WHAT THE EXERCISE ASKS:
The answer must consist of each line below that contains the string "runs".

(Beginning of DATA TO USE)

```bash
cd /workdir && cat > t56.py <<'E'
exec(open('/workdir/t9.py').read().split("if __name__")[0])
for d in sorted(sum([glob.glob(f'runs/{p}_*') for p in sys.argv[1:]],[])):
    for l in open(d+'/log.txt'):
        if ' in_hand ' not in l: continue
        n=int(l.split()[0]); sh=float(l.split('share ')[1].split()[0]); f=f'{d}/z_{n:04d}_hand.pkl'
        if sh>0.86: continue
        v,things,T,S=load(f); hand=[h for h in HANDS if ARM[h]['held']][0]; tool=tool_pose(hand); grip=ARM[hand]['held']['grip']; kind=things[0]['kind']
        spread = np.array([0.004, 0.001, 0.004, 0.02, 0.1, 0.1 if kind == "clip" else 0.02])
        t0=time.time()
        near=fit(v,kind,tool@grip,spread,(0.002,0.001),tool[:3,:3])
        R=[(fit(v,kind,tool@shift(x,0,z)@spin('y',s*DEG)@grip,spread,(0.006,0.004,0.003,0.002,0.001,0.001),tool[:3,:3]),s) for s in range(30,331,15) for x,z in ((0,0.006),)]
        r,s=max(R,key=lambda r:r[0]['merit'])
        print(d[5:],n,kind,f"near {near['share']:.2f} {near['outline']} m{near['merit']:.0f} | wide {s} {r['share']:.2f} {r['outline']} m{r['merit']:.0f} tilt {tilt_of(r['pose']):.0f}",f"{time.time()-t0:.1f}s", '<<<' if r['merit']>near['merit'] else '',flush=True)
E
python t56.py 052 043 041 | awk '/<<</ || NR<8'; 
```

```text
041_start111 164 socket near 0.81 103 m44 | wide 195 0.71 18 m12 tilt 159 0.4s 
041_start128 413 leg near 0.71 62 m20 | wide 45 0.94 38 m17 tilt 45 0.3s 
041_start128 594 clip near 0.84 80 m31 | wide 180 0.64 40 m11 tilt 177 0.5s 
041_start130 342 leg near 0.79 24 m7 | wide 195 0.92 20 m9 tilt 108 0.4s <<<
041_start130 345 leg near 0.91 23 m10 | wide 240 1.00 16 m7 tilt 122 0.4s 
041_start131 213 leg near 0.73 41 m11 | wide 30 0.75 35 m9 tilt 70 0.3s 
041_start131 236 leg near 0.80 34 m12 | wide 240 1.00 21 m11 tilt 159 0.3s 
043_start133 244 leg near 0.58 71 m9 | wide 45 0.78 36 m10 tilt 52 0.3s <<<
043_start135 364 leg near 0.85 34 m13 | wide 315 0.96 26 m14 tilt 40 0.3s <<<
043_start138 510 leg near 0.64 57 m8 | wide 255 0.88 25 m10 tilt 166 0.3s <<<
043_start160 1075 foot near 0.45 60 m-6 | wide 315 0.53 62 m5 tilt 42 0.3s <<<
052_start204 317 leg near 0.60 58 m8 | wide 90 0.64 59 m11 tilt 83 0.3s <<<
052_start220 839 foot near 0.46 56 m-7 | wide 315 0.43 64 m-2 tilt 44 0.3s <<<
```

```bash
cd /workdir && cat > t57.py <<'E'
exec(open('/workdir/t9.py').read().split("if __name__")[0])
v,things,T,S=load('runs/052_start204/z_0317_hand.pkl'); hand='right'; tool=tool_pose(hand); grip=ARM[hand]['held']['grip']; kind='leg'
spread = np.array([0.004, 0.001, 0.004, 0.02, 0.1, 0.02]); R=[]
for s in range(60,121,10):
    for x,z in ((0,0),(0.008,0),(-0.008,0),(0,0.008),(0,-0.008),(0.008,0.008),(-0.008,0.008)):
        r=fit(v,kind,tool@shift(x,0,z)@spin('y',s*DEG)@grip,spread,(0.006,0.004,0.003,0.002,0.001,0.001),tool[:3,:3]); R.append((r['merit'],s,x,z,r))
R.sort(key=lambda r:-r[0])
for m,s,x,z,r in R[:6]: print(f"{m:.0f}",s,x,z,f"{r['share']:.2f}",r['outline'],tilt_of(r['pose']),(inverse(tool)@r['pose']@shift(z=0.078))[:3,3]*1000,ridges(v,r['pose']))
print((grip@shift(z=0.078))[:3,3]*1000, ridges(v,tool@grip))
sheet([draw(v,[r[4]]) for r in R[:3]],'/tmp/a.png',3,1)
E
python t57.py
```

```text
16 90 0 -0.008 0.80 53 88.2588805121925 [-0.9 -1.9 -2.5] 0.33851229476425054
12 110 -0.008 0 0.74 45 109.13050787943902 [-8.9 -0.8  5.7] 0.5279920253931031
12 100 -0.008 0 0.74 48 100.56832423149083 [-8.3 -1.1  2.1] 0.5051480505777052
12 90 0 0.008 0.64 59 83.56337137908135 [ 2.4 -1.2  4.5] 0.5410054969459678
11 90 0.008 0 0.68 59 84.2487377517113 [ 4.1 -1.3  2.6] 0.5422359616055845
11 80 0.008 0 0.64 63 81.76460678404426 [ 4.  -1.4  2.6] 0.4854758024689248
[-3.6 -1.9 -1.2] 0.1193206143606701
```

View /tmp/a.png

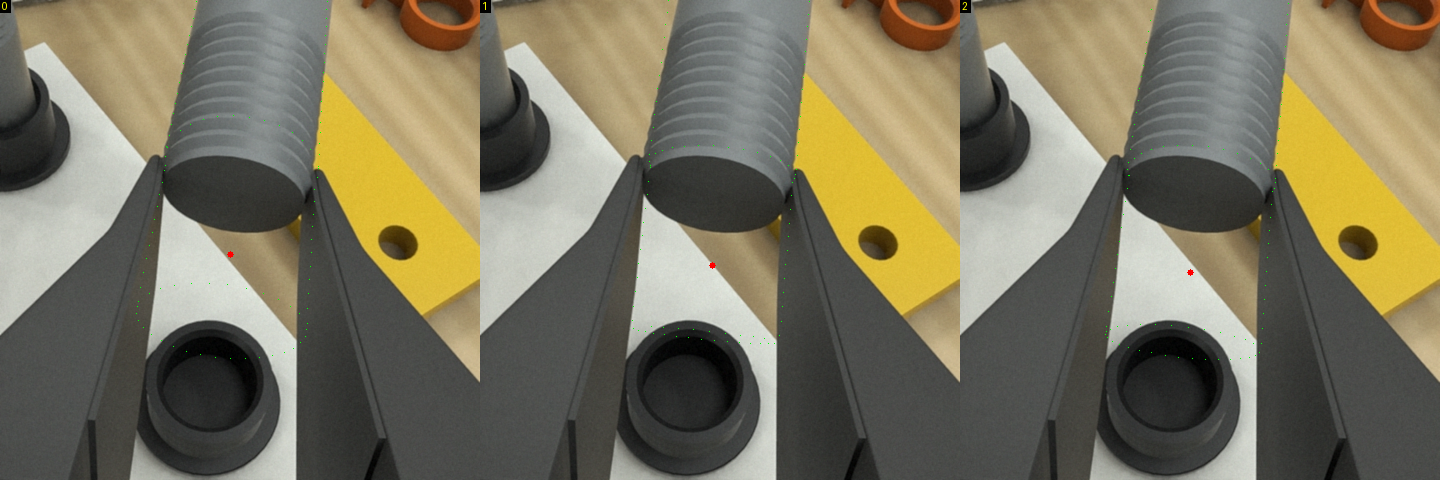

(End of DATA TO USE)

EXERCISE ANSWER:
for d in sorted(sum([glob.glob(f'runs/{p}_*') for p in sys.argv[1:]],[])):
v,things,T,S=load('runs/052_start204/z_0317_hand.pkl'); hand='right'; tool=tool_pose(hand); grip=ARM[hand]['held']['grip']; kind='leg'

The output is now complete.